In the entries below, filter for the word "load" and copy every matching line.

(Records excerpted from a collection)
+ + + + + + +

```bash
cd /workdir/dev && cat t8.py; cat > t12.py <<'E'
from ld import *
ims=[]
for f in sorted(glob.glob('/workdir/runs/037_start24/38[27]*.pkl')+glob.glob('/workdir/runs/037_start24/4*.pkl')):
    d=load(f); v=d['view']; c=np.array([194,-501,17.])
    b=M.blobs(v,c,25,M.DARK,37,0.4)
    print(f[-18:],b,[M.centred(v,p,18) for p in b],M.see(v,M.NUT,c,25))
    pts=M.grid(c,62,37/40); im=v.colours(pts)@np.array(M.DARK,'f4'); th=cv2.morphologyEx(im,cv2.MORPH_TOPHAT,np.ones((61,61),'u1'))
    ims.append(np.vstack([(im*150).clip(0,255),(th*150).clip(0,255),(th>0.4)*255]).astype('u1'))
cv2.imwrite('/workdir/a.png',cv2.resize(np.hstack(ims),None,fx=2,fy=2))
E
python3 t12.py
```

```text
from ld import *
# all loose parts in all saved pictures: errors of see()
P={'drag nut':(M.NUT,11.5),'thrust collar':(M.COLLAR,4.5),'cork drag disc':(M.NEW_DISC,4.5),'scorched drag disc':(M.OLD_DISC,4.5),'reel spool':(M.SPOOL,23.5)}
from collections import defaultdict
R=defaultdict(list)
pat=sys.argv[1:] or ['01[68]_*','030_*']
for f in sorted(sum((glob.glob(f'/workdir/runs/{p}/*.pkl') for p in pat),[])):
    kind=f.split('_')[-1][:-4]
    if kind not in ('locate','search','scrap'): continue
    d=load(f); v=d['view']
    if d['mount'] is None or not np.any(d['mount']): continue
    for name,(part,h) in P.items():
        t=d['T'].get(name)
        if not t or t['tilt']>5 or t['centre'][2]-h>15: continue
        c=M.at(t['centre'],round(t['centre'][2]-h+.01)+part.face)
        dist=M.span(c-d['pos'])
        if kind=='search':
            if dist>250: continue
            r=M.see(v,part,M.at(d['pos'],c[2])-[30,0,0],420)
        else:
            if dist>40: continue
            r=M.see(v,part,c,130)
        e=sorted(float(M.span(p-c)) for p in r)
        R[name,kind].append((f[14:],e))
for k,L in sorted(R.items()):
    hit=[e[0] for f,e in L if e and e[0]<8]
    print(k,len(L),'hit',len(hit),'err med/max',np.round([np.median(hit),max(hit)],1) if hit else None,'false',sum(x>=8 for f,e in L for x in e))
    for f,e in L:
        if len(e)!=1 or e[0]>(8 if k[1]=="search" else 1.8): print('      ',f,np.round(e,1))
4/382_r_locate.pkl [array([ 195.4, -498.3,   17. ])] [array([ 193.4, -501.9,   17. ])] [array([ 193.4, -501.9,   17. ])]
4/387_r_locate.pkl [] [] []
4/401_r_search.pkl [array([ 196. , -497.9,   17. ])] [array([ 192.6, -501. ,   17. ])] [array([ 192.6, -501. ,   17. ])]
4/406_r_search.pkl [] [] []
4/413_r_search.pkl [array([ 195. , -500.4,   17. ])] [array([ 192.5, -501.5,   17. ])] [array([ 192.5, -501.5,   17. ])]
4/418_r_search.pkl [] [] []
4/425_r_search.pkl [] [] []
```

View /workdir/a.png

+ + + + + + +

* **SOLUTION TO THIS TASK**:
    d=load(f); v=d['view']; c=np.array([194,-501,17.])
    d=load(f); v=d['view']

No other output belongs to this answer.